You do not have to leave your email address (which is always kept private anyway), but, if you don’t, that means you might miss any feedback.

News of: Mini-museum progress / Planning strategy / Lake for sale / New bench

News-in-brief of Draycott-In-The-Moors in early January 2013

We have news of:  yet another new bench; the mini-museum on the way; a millionaire property for sale; a chance to influence planning issues for the new generation – and more.
(NB – There are also dozens of events in the area. Check out the Events page!)

– – –
Bench-marks

Time definitely doesn’t stand still in Draycott… projects have been moving along smartly in the last few weeks.

For instance, in the past couple of months, the number of public benches in the area has doubled.
First there was the Jubilee Bench, which is now installed outside the St Margaret’s Churchyard; and now there is a new one (part of a project to improve Cresswell by the VVSM Residents’ Group) in the Cresswell lay-by.

Public bench in Cresswell

Sitting pretty – the new public bench in Cresswell

VVSM’s key person in installing the new bench was John Beardmore, who’s very well-known around here (he compered the Draycott Summer Fayre).  It was John who supplied the tools, knowledge, hard work and key contacts to make the mission possible.
Support for John came from his wife Marguerite and son Chris, but also from Scott Phillips and Paul Ford, who helped with the welding, and Roger Leach, who got stuck in with the digging and organising.
The VVSM coordinators, Jacquie Leach and Shelagh Wood, also got their hands dirty too, so we can report that it was a proper group effort!

Now… where’s that champagne?

– – –
Cresswell ‘museum’

It has definitely been a busy month for VVSM, who also have seen another of their projects maturing.

The old telephone kiosk in Cresswell was just decaying when VVSM suggested that the Parish Council should take up a British Telecom ‘special offer’. BT has been selling these old telephone boxes for just £1 to local authority organisations.
The Parish Council agreed to sponsor the effort, and we can report that the formal hand-over by BT has now taken place.

BT Kiosk sign

BT has now placed a notice in the Cresswell telephone box saying that they have formally sold the kiosk

Though the PC formally own the kiosk and will pay the basic costs (such as insurance), it is VVSM who will pay the maintenance and running of the kiosk.
It is to be used as a tiny museum and notice-board for Cresswell – which sounds like a very strange idea, but similar such ideas have worked elsewhere.
VVSM tell us that they are all ready to start working on it.

The members say have attracted a grant of £1,000 to help with the transformation – but that they will still need funds to keep it going.
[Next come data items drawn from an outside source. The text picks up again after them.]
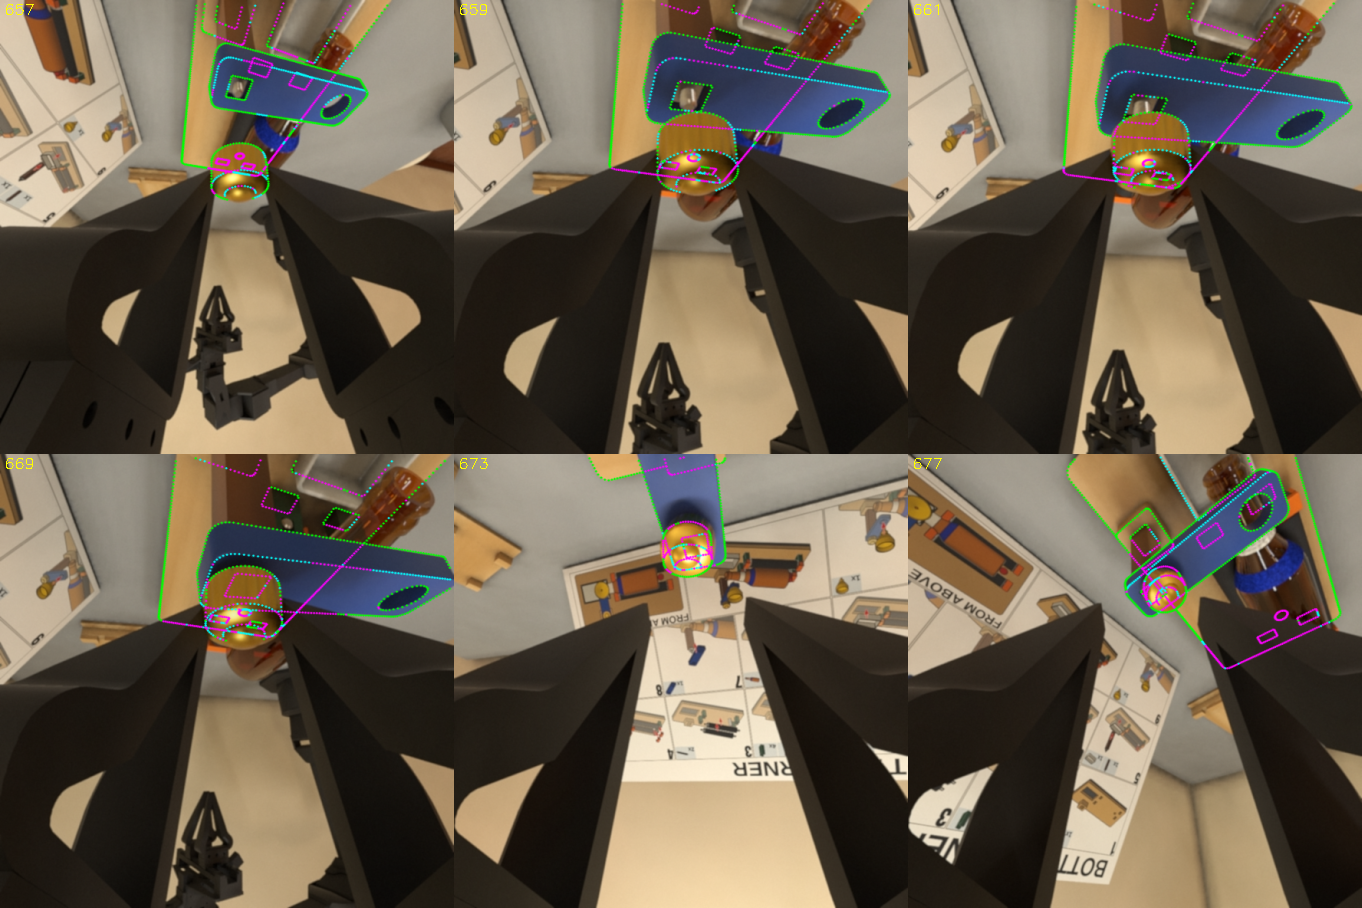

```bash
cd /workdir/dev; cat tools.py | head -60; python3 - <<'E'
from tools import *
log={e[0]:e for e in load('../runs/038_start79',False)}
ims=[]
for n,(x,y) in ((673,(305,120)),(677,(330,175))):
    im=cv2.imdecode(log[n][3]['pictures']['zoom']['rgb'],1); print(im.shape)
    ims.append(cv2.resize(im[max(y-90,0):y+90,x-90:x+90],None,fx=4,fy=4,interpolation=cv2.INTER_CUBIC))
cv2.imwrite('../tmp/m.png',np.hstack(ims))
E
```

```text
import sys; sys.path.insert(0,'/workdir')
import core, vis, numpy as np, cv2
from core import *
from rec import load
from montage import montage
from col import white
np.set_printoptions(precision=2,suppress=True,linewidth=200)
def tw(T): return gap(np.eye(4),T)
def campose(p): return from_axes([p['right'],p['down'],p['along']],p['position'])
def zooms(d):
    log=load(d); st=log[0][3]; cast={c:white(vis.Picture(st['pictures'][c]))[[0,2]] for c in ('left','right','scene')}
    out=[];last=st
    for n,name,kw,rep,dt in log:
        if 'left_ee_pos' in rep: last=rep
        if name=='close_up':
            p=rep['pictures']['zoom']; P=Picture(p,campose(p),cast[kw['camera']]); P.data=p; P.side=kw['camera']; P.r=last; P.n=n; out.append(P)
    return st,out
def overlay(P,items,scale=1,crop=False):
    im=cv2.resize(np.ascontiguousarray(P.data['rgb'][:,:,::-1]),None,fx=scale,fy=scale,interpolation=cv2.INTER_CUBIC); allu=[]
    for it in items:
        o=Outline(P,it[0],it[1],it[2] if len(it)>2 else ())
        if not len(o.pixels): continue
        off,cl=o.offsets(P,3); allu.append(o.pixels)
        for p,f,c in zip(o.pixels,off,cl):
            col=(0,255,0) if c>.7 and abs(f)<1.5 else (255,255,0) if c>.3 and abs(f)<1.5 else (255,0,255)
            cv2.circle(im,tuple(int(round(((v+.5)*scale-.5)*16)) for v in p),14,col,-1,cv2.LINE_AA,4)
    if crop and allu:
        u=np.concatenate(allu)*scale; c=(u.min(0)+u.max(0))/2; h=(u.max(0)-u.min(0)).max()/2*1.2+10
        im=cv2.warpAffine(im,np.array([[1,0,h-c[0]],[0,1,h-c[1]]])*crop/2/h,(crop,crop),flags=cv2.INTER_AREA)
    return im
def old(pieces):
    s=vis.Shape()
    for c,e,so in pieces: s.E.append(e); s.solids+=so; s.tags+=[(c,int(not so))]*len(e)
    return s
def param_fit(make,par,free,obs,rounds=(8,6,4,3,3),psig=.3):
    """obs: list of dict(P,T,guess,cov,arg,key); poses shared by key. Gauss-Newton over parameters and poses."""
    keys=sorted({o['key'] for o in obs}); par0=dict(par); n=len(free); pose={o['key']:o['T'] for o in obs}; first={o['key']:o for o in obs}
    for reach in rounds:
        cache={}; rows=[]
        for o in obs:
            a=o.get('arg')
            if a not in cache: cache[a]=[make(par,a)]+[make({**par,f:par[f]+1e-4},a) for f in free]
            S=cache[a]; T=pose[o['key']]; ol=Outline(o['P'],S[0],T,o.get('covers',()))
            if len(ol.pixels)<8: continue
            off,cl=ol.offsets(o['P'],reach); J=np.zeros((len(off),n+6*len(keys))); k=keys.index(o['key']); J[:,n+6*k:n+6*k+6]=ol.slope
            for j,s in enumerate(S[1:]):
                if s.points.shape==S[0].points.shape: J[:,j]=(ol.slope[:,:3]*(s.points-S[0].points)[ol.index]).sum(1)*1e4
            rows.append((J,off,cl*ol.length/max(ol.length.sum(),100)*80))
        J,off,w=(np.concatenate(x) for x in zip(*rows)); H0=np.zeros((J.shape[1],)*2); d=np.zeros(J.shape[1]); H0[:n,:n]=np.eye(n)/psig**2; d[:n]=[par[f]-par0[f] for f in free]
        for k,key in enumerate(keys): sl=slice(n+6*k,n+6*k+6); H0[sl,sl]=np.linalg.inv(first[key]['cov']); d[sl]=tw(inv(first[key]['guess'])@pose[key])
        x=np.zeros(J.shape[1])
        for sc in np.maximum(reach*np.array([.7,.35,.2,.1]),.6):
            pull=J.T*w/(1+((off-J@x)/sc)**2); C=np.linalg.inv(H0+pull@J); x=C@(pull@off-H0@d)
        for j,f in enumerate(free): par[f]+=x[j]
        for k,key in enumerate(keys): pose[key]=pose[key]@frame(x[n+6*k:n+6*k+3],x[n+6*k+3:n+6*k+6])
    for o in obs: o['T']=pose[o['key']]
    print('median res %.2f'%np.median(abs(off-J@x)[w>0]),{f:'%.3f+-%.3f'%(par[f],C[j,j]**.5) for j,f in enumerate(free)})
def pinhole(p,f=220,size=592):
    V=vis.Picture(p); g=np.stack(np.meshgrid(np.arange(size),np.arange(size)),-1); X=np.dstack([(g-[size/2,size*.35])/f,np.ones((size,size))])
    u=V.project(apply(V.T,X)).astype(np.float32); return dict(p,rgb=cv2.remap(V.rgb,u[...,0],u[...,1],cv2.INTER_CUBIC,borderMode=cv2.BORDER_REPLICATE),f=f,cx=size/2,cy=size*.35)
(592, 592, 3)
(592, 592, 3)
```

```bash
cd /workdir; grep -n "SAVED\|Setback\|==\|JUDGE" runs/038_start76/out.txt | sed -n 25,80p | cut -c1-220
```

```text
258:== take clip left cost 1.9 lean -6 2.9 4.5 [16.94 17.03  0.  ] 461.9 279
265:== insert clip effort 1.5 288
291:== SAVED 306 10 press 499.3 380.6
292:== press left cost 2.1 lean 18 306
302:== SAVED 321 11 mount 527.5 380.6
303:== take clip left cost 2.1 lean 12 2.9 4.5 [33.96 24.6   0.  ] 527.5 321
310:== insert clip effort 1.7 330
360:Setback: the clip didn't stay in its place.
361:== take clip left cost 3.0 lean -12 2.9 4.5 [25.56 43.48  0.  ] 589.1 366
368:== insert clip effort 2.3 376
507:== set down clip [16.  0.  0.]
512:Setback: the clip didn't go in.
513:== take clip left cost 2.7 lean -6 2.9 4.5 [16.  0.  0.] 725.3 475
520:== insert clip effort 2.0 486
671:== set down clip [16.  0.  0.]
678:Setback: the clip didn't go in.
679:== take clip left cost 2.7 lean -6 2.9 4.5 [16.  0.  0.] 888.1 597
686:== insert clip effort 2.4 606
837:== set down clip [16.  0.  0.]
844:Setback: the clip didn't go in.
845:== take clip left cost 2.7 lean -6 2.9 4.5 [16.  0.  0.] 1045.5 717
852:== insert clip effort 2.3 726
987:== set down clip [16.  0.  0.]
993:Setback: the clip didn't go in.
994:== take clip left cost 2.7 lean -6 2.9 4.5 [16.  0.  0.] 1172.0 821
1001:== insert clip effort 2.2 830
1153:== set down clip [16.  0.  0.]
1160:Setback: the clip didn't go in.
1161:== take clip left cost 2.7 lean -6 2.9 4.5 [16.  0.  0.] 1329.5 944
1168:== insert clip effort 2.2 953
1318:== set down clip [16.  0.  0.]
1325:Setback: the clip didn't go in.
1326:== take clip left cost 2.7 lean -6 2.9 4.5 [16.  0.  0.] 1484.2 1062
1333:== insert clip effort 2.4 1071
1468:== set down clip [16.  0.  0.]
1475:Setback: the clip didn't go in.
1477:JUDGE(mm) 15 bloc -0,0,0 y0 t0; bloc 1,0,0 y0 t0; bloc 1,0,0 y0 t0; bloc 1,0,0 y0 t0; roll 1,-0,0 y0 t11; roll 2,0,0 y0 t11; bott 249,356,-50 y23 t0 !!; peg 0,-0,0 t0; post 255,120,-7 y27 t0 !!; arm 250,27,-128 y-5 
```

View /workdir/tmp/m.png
They are suggesting that local people and businesses might step in; and sponsor one of the kiosk’s panes of glass for £10 a year.
If you have any ideas about what should go into the ‘museum’, or how to raise funds, just leave a comment in the comments box further down this page.

We’ll keep you informed on progress.

– – –
Want to buy a lake?

As we move into the New Year, even more properties in the area are going up for sale.

The Grange

The Grange – up for sale

If you have just under a million pounds in your piggy-bank, you might like to consider buying The Grange, a country house in Cheadle Road (just up from The Draycott Arms).
Someone who’s into swimming, or boating, might enjoy it, as it has a large natural lake in the grounds.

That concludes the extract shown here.